Existen dos tipos de mercado básicos dentro del mercado general, según argumentan Kim y Mauborgne. Por un lado están los “océanos rojos” y, por otro, los “océanos azules”, tal y como escribe Beatriz Soler en su reportaje para Expansión.

Los océanos rojos son aquellos mercados “caracterizados por tener unos límites definidos y unas reglas competitivas asumidas por las empresas que en ellos operan”, comenta Soler. Son mercados en los que la competencia es feroz, y el objetivo principal de una empresa es hacerse un hueco en la cota de clientes.

Por otra parte, los océanos azules son nuevos espacios de mercado, creados por determinadas empresas, en los que no aparece la competencia, o es ínfima.

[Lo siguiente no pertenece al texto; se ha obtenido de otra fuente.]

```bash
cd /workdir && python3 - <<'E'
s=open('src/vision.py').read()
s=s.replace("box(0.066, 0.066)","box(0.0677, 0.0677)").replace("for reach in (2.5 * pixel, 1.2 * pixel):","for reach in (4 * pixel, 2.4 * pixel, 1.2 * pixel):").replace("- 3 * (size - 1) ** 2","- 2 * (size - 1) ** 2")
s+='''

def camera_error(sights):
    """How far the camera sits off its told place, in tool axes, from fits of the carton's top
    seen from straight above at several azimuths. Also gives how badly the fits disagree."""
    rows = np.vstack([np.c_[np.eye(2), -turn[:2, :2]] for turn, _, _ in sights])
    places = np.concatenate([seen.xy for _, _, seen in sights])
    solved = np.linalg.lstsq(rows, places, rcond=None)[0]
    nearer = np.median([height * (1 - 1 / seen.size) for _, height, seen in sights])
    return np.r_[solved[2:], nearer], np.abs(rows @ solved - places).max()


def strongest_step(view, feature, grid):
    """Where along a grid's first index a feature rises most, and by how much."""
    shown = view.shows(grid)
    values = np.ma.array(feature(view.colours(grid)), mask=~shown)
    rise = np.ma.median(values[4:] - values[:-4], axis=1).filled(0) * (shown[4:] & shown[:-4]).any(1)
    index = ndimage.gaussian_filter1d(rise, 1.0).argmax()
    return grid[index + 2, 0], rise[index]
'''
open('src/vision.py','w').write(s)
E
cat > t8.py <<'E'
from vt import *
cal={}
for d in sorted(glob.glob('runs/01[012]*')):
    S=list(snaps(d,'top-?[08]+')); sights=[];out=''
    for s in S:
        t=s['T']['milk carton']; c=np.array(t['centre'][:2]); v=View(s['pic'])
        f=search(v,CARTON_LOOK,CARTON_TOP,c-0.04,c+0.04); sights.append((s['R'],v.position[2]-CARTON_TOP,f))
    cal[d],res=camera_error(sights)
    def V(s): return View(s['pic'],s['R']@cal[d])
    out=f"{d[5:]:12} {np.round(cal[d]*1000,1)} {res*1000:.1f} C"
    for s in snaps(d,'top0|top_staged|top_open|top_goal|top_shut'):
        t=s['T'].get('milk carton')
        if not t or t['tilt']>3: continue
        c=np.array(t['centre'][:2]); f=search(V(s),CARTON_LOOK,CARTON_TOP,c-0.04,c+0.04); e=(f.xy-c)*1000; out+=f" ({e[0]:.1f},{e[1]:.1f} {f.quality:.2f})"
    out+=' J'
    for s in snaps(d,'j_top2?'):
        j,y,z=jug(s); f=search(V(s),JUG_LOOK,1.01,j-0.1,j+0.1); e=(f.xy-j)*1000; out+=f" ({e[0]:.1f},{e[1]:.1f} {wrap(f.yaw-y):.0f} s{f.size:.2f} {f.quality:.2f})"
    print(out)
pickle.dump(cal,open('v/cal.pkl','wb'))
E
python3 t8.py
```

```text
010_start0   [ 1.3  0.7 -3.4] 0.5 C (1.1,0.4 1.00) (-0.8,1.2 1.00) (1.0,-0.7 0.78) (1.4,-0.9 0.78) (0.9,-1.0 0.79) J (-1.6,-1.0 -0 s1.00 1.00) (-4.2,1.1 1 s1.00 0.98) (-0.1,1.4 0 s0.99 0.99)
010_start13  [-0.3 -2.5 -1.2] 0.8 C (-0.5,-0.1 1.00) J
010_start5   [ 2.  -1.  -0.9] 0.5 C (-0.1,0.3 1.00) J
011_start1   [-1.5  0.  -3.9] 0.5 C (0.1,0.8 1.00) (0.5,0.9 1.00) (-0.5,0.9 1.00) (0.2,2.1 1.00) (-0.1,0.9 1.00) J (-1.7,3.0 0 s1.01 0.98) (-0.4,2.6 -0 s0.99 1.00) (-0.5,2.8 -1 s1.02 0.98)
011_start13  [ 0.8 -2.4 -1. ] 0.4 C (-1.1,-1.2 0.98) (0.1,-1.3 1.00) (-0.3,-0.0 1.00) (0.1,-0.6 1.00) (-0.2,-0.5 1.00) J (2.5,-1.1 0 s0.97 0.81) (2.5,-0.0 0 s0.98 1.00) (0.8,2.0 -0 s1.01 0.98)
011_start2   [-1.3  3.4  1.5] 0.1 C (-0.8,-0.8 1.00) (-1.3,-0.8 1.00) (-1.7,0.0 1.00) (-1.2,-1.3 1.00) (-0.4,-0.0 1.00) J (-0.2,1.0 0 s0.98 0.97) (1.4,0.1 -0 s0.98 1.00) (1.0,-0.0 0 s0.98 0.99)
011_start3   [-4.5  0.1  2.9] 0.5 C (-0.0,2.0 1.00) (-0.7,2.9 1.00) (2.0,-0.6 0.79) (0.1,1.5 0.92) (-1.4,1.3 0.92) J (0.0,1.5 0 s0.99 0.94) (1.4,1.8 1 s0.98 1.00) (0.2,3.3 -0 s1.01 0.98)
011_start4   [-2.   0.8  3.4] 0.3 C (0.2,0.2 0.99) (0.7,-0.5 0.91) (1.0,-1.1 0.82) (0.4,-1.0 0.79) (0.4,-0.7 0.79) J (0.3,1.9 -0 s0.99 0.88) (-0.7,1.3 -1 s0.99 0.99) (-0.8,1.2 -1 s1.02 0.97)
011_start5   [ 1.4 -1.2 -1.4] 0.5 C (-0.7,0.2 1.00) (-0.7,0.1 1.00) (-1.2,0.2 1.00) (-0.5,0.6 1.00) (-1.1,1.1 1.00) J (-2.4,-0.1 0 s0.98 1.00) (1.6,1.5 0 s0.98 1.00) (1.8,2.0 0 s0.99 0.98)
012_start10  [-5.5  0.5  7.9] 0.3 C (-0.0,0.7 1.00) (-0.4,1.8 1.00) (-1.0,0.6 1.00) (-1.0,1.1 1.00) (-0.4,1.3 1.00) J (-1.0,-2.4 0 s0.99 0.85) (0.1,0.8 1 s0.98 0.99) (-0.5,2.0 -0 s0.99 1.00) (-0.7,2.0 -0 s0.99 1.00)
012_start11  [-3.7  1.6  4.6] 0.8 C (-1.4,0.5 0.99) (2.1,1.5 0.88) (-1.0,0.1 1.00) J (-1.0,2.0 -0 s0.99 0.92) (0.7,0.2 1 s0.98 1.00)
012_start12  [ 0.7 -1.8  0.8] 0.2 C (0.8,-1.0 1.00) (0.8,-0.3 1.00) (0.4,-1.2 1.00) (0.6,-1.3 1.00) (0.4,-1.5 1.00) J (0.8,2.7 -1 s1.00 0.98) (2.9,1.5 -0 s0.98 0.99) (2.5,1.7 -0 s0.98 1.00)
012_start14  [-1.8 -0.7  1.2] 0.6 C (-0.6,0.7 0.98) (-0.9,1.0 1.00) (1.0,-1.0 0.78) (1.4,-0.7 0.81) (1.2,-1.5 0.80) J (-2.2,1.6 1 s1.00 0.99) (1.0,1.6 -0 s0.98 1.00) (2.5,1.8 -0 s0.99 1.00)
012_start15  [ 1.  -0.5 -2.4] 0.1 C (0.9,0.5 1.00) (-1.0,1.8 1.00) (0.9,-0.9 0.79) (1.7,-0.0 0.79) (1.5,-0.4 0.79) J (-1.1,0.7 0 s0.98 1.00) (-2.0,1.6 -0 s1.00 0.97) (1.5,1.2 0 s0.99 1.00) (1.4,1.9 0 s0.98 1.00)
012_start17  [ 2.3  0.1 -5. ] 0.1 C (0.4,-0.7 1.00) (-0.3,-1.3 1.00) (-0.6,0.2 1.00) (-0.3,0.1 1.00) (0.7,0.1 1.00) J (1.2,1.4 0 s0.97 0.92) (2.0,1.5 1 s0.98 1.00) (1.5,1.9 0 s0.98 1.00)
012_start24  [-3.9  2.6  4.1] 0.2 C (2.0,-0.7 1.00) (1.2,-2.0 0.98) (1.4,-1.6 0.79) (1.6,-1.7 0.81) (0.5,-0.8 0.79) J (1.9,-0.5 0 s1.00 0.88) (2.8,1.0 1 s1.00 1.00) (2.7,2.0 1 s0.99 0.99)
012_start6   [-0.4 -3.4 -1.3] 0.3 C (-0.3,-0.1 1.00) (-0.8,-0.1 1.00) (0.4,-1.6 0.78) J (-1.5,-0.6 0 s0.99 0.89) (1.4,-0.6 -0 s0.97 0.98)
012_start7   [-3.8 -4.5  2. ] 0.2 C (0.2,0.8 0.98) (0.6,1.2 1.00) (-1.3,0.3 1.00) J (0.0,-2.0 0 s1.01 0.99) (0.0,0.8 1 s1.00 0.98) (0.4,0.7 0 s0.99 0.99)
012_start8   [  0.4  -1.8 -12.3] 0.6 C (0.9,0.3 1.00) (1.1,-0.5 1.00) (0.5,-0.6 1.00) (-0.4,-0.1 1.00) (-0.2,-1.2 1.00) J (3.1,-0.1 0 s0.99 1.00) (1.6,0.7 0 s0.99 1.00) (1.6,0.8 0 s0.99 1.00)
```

En los océanos azules “la demanda se crea y se capta, no se lucha por ella”.

La teoría clásica dice que para lograr una buena posición en las ventas de un producto, lo que hay que hacer es, o diferenciarlo de los demás que puedan serle competencia, o reducir el coste del mismo. Para que se cree un océano azul, lo que debe de hacerse es conjugar ambos modelos: diferenciación y reducción de precios.

A su vez, dentro de la concepción de océano azul, están surgiendo otro tipo de empresas que utilizan lo que Y. Moon denomina “posicionamientos disruptivos”. Son esas compañías que son capaces de diferenciarse de los competidores, no en una categoría de producto concreta sino en la propia categoría en su conjunto. Así surgen ejemplos de cómo determinados productos han logrado crear nuevas clasificaciones de sus productos dentro de las que ya existían, como la serie Los Simpson, Disney, eBay o Dell.